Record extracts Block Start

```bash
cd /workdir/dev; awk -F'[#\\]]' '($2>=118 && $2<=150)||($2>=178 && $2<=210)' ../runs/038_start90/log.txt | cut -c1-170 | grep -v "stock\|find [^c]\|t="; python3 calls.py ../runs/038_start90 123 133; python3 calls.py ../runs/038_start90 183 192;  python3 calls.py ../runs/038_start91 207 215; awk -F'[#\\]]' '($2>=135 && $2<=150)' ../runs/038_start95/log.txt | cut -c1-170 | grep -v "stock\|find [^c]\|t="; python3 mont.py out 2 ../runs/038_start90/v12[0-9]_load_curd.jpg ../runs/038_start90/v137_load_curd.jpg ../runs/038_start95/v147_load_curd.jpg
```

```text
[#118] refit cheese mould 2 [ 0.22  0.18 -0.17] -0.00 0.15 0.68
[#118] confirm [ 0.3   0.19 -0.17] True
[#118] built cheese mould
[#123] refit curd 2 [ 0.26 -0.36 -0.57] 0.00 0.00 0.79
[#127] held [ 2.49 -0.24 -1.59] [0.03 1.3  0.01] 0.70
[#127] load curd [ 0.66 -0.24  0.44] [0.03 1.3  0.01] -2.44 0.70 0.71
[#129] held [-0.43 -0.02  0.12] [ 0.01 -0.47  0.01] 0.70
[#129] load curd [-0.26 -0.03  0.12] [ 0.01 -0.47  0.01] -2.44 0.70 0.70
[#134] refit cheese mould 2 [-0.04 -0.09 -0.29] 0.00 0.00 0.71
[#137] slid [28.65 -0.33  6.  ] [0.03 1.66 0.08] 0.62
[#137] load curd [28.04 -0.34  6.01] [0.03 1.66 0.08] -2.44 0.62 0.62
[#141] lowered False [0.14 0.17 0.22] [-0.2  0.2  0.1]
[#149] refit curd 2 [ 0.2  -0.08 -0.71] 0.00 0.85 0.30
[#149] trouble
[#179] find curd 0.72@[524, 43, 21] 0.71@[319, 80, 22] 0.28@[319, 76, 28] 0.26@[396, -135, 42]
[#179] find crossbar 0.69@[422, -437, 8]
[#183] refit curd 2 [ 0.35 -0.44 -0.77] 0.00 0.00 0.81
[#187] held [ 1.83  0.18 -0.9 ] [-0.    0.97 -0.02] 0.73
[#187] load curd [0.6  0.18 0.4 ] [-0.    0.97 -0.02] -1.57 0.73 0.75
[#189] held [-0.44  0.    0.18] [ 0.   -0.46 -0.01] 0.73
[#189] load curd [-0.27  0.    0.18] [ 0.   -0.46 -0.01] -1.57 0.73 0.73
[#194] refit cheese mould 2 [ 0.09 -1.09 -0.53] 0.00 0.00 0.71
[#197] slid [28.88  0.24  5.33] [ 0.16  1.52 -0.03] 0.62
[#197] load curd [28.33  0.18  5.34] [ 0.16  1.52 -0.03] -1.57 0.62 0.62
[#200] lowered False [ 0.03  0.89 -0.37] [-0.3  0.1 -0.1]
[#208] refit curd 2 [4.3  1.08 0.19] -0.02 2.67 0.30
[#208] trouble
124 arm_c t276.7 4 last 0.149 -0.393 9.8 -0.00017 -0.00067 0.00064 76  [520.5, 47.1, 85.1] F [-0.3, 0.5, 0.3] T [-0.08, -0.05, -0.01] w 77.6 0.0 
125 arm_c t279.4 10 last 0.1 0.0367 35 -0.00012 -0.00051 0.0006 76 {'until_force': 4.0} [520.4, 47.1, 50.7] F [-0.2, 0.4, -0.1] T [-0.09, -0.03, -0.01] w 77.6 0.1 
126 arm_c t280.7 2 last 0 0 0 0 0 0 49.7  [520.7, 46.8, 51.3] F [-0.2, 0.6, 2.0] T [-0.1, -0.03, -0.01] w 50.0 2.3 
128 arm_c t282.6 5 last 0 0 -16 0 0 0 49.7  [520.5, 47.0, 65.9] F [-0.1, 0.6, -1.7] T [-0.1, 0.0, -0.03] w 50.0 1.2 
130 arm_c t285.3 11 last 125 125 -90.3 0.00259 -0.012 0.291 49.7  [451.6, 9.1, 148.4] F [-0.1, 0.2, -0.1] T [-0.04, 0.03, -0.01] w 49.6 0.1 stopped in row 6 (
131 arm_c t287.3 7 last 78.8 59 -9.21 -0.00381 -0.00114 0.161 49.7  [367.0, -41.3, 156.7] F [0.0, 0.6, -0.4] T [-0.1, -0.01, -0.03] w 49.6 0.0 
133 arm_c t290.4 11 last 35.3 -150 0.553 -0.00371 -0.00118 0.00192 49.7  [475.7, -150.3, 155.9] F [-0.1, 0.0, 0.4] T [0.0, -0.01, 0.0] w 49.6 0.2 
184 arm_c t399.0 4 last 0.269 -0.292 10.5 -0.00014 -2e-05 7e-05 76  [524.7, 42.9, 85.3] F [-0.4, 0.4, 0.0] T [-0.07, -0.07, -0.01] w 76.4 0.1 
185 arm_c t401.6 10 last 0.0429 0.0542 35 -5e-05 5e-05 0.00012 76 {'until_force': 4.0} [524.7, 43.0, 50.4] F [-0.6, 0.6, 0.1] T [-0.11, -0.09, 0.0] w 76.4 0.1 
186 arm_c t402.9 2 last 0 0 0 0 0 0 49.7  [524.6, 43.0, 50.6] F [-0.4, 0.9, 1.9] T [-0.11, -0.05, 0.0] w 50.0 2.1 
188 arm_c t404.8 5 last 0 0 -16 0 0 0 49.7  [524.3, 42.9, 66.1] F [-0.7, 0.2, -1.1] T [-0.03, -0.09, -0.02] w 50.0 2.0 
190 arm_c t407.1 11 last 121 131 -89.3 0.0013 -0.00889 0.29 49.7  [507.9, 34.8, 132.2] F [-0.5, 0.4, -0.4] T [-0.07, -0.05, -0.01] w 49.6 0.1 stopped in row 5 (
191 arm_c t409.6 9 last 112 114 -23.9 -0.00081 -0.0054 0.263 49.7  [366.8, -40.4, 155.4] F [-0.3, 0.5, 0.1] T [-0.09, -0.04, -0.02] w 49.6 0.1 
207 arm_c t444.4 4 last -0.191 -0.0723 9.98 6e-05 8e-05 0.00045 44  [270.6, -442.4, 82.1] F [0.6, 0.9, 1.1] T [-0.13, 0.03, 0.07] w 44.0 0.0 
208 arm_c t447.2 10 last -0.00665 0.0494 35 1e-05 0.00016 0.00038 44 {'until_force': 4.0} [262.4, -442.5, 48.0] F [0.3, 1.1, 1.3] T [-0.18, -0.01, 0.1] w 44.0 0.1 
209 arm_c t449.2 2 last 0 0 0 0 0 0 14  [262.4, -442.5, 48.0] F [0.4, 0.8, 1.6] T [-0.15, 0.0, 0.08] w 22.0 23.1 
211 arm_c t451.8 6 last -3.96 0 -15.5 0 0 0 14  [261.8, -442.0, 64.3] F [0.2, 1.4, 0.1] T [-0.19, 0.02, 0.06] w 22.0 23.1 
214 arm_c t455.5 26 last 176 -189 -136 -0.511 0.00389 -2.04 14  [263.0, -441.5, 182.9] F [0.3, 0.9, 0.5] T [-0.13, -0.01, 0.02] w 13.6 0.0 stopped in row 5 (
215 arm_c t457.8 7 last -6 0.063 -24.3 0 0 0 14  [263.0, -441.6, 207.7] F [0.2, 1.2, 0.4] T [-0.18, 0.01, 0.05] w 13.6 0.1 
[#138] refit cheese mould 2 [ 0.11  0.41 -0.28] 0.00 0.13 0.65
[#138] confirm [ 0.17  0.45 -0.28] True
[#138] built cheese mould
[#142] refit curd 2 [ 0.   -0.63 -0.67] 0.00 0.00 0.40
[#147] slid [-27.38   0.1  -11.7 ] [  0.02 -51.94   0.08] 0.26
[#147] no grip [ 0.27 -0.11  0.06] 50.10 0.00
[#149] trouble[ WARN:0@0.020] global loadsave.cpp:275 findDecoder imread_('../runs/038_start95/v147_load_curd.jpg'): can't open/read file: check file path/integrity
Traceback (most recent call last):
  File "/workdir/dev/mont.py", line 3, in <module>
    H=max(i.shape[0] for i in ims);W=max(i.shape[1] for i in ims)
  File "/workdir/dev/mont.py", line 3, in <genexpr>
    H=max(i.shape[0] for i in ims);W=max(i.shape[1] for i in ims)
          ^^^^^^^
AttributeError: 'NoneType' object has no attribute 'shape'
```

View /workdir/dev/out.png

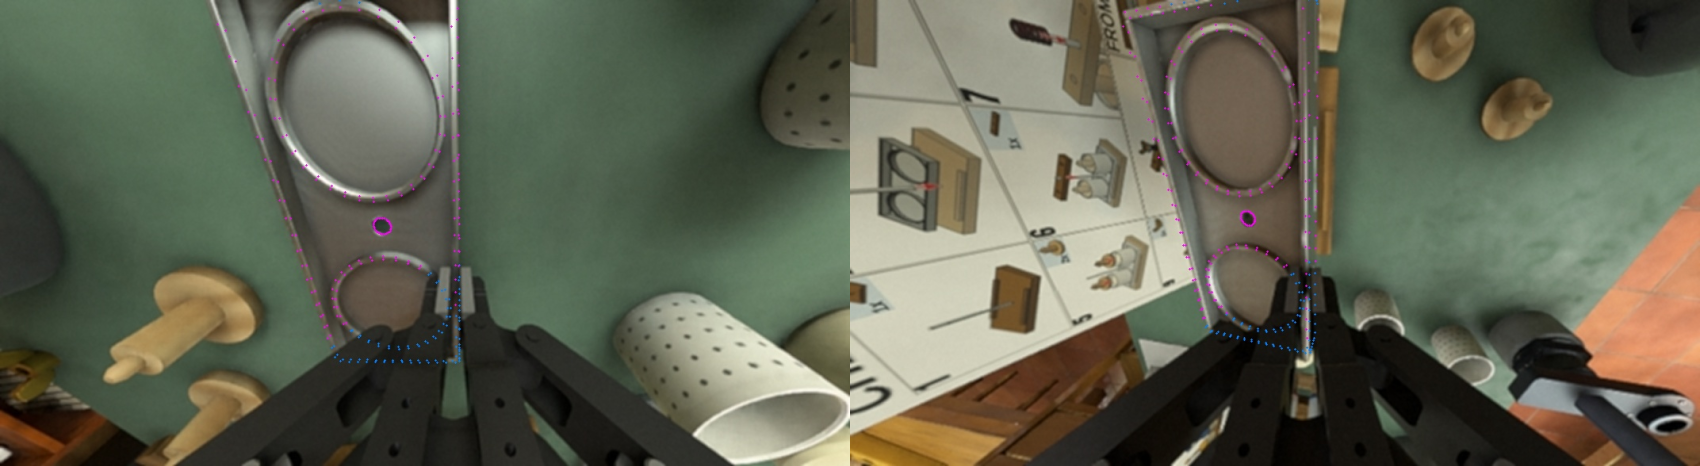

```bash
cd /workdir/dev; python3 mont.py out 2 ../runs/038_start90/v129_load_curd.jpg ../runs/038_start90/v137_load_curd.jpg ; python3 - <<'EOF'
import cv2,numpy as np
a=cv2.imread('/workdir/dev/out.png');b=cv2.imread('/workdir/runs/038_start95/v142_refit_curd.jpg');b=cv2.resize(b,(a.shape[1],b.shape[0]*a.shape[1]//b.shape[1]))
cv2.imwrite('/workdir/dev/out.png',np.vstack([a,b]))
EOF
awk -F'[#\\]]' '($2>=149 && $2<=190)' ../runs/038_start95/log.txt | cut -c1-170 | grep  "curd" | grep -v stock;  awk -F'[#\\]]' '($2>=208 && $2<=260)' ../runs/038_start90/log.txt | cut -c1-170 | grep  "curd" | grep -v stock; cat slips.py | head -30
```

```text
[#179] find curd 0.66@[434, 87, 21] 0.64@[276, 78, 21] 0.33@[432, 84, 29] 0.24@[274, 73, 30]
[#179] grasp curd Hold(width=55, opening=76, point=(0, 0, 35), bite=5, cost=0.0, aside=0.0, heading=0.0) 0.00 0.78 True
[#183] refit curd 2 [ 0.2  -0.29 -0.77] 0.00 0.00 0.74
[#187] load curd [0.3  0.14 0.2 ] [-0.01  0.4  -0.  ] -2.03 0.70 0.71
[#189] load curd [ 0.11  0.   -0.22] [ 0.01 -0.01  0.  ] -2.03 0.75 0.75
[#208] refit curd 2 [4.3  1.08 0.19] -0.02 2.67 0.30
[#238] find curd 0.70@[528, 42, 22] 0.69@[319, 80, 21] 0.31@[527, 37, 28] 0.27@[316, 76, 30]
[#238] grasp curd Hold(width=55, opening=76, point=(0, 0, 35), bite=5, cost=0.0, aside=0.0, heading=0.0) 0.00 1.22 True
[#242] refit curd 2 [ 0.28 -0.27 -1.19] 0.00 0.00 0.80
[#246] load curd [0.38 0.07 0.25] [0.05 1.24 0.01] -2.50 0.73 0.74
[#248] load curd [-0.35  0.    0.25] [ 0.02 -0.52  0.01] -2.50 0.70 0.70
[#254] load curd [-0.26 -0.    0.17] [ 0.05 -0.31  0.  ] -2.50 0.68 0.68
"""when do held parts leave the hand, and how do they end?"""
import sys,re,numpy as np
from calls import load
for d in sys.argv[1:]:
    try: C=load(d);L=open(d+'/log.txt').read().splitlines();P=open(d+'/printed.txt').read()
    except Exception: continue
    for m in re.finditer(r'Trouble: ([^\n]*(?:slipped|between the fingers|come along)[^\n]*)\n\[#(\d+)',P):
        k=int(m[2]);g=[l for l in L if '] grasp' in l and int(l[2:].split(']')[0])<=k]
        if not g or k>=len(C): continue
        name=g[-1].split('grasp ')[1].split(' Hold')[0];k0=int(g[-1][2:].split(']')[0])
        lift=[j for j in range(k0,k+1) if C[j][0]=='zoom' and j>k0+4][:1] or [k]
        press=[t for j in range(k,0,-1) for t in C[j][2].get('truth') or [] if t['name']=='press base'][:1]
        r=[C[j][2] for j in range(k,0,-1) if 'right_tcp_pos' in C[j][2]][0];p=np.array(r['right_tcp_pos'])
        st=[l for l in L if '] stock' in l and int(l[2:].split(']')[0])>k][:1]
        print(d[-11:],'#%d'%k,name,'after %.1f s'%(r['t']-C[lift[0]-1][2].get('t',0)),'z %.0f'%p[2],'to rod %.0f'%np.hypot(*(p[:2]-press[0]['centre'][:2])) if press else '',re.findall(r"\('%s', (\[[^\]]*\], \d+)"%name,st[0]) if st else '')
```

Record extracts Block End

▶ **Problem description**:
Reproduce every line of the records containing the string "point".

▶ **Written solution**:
[#179] grasp curd Hold(width=55, opening=76, point=(0, 0, 35), bite=5, cost=0.0, aside=0.0, heading=0.0) 0.00 0.78 True
[#238] grasp curd Hold(width=55, opening=76, point=(0, 0, 35), bite=5, cost=0.0, aside=0.0, heading=0.0) 0.00 1.22 True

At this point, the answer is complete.